Les bonnes pratiques de la filière garanties par une Charte d’Engagements

 

Les conserves de poissons sont des produits de haute qualité, issus de poissons soigneusement sélectionnés et de techniques de pêche adaptées, dans le respect des réglementations en vigueur et en allant au-delà. Détenteurs d’une expertise de pointe, les fabricants français ont rédigé une Charte d’Engagements réunissant leurs bonnes pratiques. De la pêche jusqu’au produit fini, ils s’engagent à fournir des conserves de qualité, respectueuses des attentes des consommateurs, tant en matière de goût que de respect de l’environnement et des ressources marines, que de sécurité sanitaire, de qualités nutritionnelles ou de responsabilité sociétale.

 

La Charte est articulée autour de 8 thèmes clés pour garantir les meilleurs produits aux consommateurs :

  1. Préserver les ressources maritimes
  2. Promouvoir une pêche durable
  3. Intégrer les préoccupations sociales, environnementales, et économiques de la RSE dans les activités des entreprises
  4. Contrôler étroitement la qualité des produits
  5. Assurer une sécurité sanitaire optimale
  6. Assurer une traçabilité rigoureuse
  7. Conserver les qualités nutritionnelles des poissons
  8. Remplir un rôle citoyen.

 

Les fabricants de conserves de poissons s’engagent ainsi à :

 

Préserver les ressources maritimes en :

  • s’assurant que leurs approvisionnements sont issus de pêches légales et enregistrées. Les poissons des bateaux de l’Union européenne sont pêchés sous contrôle selon les règles de l’UE, et les poissons d’origine hors-européenne ne peuvent être achetés que si leurs captures sont dûment certifiées conformément à la réglementation de l’UE ;

Le règlement « contrôle des pêches » 1224/2009 impose un ensemble de règles contraignantes à tous les bateaux pêchant dans les eaux de l’Union européenne, et à tous les bateaux de l’Union européenne pêchant dans les eaux des pays tiers.
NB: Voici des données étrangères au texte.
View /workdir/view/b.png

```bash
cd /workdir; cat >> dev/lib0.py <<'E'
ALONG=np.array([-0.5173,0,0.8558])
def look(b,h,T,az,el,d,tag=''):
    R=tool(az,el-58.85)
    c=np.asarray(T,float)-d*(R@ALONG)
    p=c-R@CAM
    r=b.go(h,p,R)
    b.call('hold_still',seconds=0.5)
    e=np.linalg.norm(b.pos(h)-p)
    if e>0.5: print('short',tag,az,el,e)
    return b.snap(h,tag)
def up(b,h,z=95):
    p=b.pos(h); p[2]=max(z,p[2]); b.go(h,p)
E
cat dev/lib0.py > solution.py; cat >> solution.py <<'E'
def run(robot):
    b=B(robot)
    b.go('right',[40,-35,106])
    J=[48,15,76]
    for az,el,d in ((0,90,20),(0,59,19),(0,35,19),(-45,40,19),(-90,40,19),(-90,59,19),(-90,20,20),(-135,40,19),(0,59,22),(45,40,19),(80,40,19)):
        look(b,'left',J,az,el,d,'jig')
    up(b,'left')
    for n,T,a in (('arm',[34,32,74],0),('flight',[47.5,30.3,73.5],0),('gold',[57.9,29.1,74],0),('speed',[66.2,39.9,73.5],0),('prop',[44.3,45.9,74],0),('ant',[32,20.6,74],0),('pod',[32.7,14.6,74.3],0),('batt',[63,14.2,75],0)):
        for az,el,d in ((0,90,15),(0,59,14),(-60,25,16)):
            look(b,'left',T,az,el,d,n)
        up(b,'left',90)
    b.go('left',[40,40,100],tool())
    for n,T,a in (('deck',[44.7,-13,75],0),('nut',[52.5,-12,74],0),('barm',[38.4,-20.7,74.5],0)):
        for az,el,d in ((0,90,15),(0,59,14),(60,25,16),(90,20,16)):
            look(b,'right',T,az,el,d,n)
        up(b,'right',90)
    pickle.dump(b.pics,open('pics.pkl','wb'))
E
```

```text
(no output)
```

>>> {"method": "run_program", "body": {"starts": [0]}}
Il permet aux Autorités de gérer de manière précise un vaste ensemble de domaines dans lesquels s’exerce la pêche maritime, allant des autorisations d’accès à la ressource (licences de pêche…) à la surveillance des navires (y compris par satellite), et des obligations déclaratives (log books) au contrôle par les autorités maritimes des capacités, des filets, des captures, des débarquements, etc.

Le règlement 1005/2008 sur la lutte contre les pêches illégales, non déclarées et non enregistrées (dites pêches INN) interdit l’importation de poissons matières premières et produits finis dans l’Union européenne s’ils ne sont pas accompagnés de certificats de captures prouvant qu’ils ont été pêchés dans un cadre légal, déclaré, enregistré.

  • suivant l’état des stocks de sardines, de maquereaux et de thons, dans le cadre du suivi des ressources réalisé par la CITPPM (Confédération des Industries de Traitement des Produits de la Pêche Maritime et de l’Aquaculture), avec l’appui de bureaux d’études spécialisés ;

Le travail réalisé dans le cadre de la Confédération des Industries de traitement des Pêches Maritimes (CITPPM), particulièrement pour le maquereau et la sardine, constitue une démarche volontaire à l’initiative des conserveurs.

Pour suivre l’état des stocks, les conserveurs ont sollicité le BUREAU VERITAS (OCEANIC DEVELOPPEMENT) pour la mise à disposition de « fiches ressources ». Cette base commune établie de manière indépendante vise à guider les conserveurs pour se positionner individuellement dans leurs politiques d‘approvisionnement.

Pour s‘informer de l’état des stocks de haute mer (thon tropical notamment), les conserveurs utilisent d’autres sources d’information, comme les travaux, rapports et évaluations de Organisations régionales de gestion de la pêche (ORGP), ou encore les travaux de l’ISSF (International Seafood Sustainability Foundation).

  • mettant en œuvre une politique d’achats intégrant dans ses décisions un objectif de préservation des ressources des différents stocks de thons.

Les espèces de thon qui sont utilisées pour la fabrication de conserves sont principalement les thons tropicaux : thon albacore (ou thon à nageoires jaunes), thon listao, et thon patudo (ou thon obèse). Le thon blanc (ou thon germon) est pêché en zone tempérée, au large des côtes de la France et de l’Irlande : il reste « le thon traditionnel » apprécié des connaisseurs.

 

Promouvoir une pêche durable en :

  • engageant des démarches visant à favoriser une pêche durable et responsable, respectueuse de la biodiversité. Chaque entreprise signataire est engagée dans au moins une démarche telle que l’adhésion à des organismes reconnus (l’ISSF – International Seafood Sustainability Foundation…), l’approvisionnement auprès de pêcheries durables certifiées (MSC – Marine Stewardship Council ou autres Ecolabels), la mise en place d’exigences spécifiques dans les Cahiers des Charges fournisseurs…

En savoir plus :

UppiaSous l’impulsion de professionnels français, l’AFNOR et FranceAgrimer ont obtenu le lancement d’un nouveau projet de norme internationale ISO, visant à qualifier et organiser au niveau mondial les labellisations de la « pêche durable ». Ce travail sera très utile pour renforcer la confiance des consommateurs vis-à-vis des allégations « pêche durable ».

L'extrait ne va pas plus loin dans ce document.